Pulmonary angiography (or pulmonary arteriography,conventional pulmonary angiography, selective pulmonary angiography) is a medical fluoroscopic procedure used to visualize the pulmonary arteries and much less frequently, the pulmonary veins. It is a minimally invasive procedure performed most frequently by an interventional radiologist or interventional cardiologist to visualise the arteries of the lungs.

==Uses==
Pulmonary angiography is useful as the confirmation test where the non-invasive imaging such as CT pulmonary angiography is inconclusive on determining the presence of pulmonary embolism. The accuracy of pulmonary angiography may be higher than clinical examination, arterial blood gas results, and ventilation/perfusion scan. Pulmonary angiography is also used to confirm chronic thromboembolic pulmonary hypertension (CTEPH) and provides a platform for balloon pulmonary angioplasty to treat the disease.

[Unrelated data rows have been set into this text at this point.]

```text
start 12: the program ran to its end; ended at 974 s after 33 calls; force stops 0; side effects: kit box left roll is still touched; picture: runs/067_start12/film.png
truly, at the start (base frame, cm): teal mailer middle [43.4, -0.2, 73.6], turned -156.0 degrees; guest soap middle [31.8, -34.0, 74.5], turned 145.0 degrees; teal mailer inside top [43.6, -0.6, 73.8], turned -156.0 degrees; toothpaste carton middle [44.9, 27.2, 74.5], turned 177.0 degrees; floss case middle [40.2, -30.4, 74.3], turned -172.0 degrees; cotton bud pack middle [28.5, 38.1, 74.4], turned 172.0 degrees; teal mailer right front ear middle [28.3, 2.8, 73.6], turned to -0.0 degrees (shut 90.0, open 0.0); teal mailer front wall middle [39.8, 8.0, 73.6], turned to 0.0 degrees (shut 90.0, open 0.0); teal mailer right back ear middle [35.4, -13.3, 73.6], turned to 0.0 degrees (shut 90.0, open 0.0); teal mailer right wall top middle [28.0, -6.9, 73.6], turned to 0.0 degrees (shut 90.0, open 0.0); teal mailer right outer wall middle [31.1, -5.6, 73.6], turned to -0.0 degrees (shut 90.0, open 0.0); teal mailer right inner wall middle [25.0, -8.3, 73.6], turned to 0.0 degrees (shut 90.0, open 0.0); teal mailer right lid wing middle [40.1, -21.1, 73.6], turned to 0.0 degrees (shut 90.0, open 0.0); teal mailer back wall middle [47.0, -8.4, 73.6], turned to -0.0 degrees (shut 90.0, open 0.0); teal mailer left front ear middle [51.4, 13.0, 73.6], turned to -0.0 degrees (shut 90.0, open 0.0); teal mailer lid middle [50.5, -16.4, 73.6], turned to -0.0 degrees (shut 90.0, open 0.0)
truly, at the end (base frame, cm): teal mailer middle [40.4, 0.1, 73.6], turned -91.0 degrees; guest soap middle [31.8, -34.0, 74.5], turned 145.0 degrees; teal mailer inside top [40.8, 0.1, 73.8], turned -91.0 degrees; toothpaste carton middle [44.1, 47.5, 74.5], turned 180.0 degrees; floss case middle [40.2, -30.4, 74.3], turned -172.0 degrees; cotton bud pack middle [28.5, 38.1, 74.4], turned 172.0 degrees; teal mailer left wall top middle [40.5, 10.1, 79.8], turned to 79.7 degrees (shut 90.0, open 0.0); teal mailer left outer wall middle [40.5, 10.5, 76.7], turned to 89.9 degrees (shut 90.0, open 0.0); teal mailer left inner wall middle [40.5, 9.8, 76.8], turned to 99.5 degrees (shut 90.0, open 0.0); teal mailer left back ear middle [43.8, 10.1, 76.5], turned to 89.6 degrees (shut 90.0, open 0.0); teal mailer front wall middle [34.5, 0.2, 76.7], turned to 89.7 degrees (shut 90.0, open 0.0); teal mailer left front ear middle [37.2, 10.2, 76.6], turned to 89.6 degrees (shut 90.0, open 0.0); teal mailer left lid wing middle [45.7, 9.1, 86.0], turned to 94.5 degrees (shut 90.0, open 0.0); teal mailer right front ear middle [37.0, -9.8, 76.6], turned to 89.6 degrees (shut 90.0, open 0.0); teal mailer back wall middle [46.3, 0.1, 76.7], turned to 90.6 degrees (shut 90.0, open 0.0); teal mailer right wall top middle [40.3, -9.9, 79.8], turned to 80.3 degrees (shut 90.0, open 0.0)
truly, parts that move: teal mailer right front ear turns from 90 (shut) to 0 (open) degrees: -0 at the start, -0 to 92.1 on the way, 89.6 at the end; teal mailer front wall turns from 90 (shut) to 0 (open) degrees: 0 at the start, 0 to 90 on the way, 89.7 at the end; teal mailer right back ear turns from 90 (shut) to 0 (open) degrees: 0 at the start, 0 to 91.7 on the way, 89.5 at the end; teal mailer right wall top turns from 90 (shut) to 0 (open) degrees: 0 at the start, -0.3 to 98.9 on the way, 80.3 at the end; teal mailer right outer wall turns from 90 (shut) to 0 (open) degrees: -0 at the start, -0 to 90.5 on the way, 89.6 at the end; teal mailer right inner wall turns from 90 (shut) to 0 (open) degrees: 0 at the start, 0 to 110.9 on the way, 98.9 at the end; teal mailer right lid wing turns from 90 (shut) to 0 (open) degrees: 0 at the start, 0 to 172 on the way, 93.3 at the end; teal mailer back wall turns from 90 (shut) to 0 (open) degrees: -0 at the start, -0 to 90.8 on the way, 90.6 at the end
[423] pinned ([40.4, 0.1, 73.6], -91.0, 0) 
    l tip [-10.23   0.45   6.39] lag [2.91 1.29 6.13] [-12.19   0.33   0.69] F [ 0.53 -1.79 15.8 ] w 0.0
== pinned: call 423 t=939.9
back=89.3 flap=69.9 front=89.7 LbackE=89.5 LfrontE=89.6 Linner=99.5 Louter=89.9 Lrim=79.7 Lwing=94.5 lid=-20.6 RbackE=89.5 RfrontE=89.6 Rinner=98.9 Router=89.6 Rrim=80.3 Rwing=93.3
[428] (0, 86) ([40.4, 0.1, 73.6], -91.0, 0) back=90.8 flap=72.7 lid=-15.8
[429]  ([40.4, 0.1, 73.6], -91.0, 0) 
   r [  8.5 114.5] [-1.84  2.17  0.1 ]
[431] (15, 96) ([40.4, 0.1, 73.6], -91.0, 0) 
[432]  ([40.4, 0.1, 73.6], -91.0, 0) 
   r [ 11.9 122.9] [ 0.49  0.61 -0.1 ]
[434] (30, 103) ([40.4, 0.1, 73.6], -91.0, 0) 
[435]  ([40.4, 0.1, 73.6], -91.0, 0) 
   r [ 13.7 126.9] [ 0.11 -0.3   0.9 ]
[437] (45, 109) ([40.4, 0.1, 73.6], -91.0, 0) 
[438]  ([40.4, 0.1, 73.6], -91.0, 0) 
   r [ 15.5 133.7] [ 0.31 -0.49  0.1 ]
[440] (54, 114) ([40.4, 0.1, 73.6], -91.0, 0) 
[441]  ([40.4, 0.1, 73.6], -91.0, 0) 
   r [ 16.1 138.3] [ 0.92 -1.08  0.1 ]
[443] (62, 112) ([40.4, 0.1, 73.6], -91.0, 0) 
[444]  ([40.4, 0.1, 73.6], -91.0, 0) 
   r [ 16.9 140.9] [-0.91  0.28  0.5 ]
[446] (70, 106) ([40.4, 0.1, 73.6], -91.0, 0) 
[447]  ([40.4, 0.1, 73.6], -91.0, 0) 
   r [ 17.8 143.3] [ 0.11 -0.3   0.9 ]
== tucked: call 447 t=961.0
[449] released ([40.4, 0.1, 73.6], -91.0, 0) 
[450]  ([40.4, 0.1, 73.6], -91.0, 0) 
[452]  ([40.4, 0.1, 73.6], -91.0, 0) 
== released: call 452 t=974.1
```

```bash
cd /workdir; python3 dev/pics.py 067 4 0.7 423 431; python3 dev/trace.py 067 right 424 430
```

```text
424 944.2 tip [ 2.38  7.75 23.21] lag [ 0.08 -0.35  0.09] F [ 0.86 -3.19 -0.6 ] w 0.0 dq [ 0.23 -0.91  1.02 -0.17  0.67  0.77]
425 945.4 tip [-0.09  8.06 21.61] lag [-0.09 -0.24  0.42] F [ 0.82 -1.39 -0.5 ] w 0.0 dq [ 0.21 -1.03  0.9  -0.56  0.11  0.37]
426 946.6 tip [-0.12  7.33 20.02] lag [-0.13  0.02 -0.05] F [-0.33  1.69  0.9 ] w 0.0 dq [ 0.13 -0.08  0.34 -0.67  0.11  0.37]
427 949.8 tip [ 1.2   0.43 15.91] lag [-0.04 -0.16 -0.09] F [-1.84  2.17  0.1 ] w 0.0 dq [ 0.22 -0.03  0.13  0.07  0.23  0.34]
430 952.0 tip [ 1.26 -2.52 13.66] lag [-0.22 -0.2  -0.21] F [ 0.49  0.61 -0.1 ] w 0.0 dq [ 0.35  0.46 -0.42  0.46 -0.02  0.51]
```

CT pulmonary angiography has nearly entirely replaced conventional pulmonary angiography in common practice as it is less invasive, faster, safer, and provides most of the same diagnostic information with the added benefit of visualizing the lung tissue as well as other structures. Nevertheless, it is still used in cases where CT angiography is nondiagnostic.

==Procedure==
Types of catheters that can be used are pigtail catheters and balloon occlusion catheters. Tip of the catheter is advanced through the inferior vena cava, right atrium, right ventricle, right ventricular outflow tract, pulmonary trunk, and the tip is parked in the left pulmonary artery.

==History==
Conventional pulmonary angiography was first performed in 1931 by Portuguese angiography pioneers Lopo de Carvalho, Egas Moniz and colleagues. Robb and Steinberg described pulmonary angiography by infusion of peripheral radiocontrast.